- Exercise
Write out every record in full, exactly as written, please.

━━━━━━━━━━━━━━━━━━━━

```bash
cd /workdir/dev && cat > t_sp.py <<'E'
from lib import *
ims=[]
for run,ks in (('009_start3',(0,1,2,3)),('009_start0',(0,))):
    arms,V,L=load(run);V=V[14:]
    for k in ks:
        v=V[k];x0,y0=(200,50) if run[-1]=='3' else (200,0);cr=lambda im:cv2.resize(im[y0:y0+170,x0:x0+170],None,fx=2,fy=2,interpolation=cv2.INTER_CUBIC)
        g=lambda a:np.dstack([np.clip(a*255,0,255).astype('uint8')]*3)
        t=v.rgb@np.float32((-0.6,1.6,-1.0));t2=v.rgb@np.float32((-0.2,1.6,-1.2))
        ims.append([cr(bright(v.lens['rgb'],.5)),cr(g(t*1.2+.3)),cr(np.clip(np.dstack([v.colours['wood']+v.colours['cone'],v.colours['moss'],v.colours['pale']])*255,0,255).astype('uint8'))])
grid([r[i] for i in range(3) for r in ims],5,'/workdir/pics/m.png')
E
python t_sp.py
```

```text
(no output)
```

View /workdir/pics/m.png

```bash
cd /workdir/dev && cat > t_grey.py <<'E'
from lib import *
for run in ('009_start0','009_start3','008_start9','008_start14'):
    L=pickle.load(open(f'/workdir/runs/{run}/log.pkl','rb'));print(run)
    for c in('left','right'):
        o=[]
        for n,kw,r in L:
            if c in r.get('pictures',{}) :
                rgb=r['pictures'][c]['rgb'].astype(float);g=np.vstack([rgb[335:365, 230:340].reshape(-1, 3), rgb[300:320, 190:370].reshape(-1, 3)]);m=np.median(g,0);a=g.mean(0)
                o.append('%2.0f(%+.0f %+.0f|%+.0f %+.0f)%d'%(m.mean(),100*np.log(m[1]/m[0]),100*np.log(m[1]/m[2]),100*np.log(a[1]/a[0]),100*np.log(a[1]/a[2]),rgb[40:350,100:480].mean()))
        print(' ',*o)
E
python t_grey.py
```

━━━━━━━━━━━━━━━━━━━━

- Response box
```bash
cd /workdir/dev && cat > t_sp.py <<'E'
from lib import *
ims=[]
for run,ks in (('009_start3',(0,1,2,3)),('009_start0',(0,))):
    arms,V,L=load(run);V=V[14:]
    for k in ks:
        v=V[k];x0,y0=(200,50) if run[-1]=='3' else (200,0);cr=lambda im:cv2.resize(im[y0:y0+170,x0:x0+170],None,fx=2,fy=2,interpolation=cv2.INTER_CUBIC)
        g=lambda a:np.dstack([np.clip(a*255,0,255).astype('uint8')]*3)
        t=v.rgb@np.float32((-0.6,1.6,-1.0));t2=v.rgb@np.float32((-0.2,1.6,-1.2))
        ims.append([cr(bright(v.lens['rgb'],.5)),cr(g(t*1.2+.3)),cr(np.clip(np.dstack([v.colours['wood']+v.colours['cone'],v.colours['moss'],v.colours['pale']])*255,0,255).astype('uint8'))])
grid([r[i] for i in range(3) for r in ims],5,'/workdir/pics/m.png')
E
python t_sp.py
```

```text
(no output)
```

View /workdir/pics/m.png

```bash
cd /workdir/dev && cat > t_grey.py <<'E'
from lib import *
for run in ('009_start0','009_start3','008_start9','008_start14'):
    L=pickle.load(open(f'/workdir/runs/{run}/log.pkl','rb'));print(run)
    for c in('left','right'):
        o=[]
        for n,kw,r in L:
            if c in r.get('pictures',{}) :
                rgb=r['pictures'][c]['rgb'].astype(float);g=np.vstack([rgb[335:365, 230:340].reshape(-1, 3), rgb[300:320, 190:370].reshape(-1, 3)]);m=np.median(g,0);a=g.mean(0)
                o.append('%2.0f(%+.0f %+.0f|%+.0f %+.0f)%d'%(m.mean(),100*np.log(m[1]/m[0]),100*np.log(m[1]/m[2]),100*np.log(a[1]/a[0]),100*np.log(a[1]/a[2]),rgb[40:350,100:480].mean()))
        print(' ',*o)
E
python t_grey.py
```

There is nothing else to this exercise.